Investor Terms and Conditions
TERMS AND CONDITIONS – ACCESS TO CONFIDENTIAL INFORMATION OF POWERCO LIMITED (“POWERCO”)
The Recipient agrees to hold the Confidential Information on the terms and conditions below, and will not use or disclose the Confidential Information except as set out below, or as expressly agreed in writing between the Recipient and Powerco from time to time.1 The Recipient must keep the Confidential Information provided by Powerco strictly confidential, must not disclose the Confidential Information provided (directly or indirectly), and must not use the Confidential Information for any purpose other than the Agreed Purpose (unless otherwise agreed in writing between the Recipient and Powerco).
2 The Recipient may disclose the Confidential Information to its Affiliates as reasonably necessary for the Agreed Purpose, provided that each relevant Affiliate agrees to comply with confidentiality protections at least as strict as these conditions (and the Recipient must ensure such compliance).
3 The Recipient may disclose Confidential Information to the extent required by law, but (unless prohibited by law) must notify Powerco as early as possible of the requirement for disclosure, consult with Powerco on the extent of the disclosure, and provide any reasonable assistance requested by Powerco for the purpose of opposing the requirement and/or seeking to ensure that the person receiving the disclosure maintains its confidentiality.
4 The Recipient must take all reasonable care to ensure that all materials in its possession that contain or incorporate the Confidential Information are securely kept.
5 The Recipient agrees that all rights in the Confidential Information (including all intellectual property rights) are and will remain the property of Powerco and its licensors. The Recipient is not granted any rights to use or exploit the Confidential Information, other than the non-exclusive right to use the Confidential Information for the Agreed Purpose.
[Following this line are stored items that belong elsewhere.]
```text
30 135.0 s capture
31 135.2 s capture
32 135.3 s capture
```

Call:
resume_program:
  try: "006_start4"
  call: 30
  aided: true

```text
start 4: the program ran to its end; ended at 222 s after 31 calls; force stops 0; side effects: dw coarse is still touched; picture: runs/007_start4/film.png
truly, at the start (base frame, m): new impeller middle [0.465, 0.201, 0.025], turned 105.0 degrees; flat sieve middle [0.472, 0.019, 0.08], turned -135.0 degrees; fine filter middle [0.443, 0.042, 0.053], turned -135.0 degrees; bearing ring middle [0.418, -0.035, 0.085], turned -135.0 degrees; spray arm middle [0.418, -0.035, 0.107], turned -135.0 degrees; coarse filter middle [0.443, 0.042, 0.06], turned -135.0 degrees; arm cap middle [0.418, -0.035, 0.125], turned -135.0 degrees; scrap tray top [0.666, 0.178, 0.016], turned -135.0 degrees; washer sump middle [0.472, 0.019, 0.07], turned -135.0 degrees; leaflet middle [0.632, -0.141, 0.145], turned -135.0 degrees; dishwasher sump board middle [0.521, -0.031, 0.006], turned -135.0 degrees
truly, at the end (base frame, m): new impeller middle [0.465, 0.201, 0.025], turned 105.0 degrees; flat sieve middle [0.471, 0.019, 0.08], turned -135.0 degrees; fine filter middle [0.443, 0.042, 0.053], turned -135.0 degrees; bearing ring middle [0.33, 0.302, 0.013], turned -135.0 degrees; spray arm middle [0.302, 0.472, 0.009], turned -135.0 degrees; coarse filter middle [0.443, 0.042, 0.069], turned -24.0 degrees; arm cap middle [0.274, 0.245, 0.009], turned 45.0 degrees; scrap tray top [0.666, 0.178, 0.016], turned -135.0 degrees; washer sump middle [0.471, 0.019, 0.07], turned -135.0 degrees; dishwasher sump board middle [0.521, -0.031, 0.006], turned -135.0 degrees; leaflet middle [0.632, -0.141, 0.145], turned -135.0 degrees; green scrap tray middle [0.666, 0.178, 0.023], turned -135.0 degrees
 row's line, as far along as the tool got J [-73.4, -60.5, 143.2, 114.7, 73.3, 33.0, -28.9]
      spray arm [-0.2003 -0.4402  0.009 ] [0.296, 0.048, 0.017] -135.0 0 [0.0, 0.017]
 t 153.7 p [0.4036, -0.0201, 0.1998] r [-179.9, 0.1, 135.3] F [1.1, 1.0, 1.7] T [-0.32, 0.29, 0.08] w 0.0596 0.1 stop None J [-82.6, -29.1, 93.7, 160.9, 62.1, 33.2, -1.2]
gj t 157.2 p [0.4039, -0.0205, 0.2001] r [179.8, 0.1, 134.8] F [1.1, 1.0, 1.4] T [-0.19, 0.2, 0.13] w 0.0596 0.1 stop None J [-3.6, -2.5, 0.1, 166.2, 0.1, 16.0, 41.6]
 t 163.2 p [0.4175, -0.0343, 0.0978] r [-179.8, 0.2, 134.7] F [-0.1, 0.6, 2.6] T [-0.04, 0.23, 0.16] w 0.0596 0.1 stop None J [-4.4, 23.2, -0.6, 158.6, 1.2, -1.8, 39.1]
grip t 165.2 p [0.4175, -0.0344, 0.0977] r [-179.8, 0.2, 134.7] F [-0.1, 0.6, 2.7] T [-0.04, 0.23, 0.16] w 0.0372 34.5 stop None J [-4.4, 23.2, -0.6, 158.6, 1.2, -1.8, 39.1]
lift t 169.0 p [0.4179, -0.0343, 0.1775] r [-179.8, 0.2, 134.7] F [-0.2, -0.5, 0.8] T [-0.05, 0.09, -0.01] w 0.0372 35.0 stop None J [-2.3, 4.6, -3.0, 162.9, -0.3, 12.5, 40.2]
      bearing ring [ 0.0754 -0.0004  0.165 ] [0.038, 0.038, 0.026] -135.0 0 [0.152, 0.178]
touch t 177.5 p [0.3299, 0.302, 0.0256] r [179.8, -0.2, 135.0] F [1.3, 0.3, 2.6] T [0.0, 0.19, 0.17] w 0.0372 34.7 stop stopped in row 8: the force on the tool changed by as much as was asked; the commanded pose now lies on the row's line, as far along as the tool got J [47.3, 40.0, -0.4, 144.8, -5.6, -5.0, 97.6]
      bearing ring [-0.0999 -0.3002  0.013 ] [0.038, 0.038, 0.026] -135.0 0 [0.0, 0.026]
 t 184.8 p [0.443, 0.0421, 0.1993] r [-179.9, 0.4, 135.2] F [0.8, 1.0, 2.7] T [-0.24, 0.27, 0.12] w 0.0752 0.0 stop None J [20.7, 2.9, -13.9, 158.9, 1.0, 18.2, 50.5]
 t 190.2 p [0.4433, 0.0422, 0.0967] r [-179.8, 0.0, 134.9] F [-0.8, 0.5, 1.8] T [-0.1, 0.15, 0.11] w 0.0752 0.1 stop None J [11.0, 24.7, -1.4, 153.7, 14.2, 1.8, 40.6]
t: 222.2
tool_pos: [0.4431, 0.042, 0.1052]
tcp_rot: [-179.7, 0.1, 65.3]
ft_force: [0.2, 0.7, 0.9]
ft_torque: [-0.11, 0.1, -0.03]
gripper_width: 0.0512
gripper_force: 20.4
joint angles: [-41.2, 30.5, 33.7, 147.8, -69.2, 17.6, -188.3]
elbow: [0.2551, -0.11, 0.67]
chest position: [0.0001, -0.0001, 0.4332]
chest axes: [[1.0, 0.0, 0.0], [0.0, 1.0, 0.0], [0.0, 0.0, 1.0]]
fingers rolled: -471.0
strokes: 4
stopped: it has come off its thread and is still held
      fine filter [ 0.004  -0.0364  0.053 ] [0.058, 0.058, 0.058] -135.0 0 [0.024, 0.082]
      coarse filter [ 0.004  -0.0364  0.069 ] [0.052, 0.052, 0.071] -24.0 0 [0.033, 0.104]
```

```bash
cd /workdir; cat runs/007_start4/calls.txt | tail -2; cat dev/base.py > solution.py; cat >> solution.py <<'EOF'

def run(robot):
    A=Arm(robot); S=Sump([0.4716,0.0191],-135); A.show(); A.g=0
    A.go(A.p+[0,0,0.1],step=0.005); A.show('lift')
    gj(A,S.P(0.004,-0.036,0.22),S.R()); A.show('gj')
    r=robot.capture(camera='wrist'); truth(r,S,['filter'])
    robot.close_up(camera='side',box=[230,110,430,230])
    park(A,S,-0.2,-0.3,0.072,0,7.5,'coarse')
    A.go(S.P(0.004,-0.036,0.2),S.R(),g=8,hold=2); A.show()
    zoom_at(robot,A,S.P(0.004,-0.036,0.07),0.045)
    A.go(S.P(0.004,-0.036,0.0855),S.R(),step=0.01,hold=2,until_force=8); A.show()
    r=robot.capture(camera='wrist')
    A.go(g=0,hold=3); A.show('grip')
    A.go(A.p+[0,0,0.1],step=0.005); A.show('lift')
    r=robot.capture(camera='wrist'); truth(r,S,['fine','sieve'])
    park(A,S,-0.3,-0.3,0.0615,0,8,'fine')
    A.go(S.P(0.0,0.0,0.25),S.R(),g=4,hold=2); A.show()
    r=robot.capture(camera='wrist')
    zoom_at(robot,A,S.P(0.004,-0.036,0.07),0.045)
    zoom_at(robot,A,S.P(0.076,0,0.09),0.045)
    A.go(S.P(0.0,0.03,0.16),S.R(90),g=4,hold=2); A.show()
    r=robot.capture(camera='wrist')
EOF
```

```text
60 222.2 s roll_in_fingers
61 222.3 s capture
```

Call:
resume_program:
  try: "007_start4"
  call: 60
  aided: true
6 The Recipient must return or destroy all material containing Confidential Information as directed by Powerco, and must confirm in writing to Powerco that this has occurred, except:
(a) board papers, or board or board committee minutes, provided these contain no more detail than is usual given normal business practice and the established practices of the board or committee;
(b) any information that the Recipient is required by law to retain;
(c) documents created or retained by advisers of the Recipient, where required by the adviser to comply with law, professional standards or its insurance policies;
(d) materials created specifically for the Agreed Purpose, where Powerco can reasonably be taken to have supplied the relevant Confidential Information on the understanding that such materials would be created, and would be retained by the Recipient; or
(e) information that cannot reasonably be erased because of the nature of digital storage practices or technologies.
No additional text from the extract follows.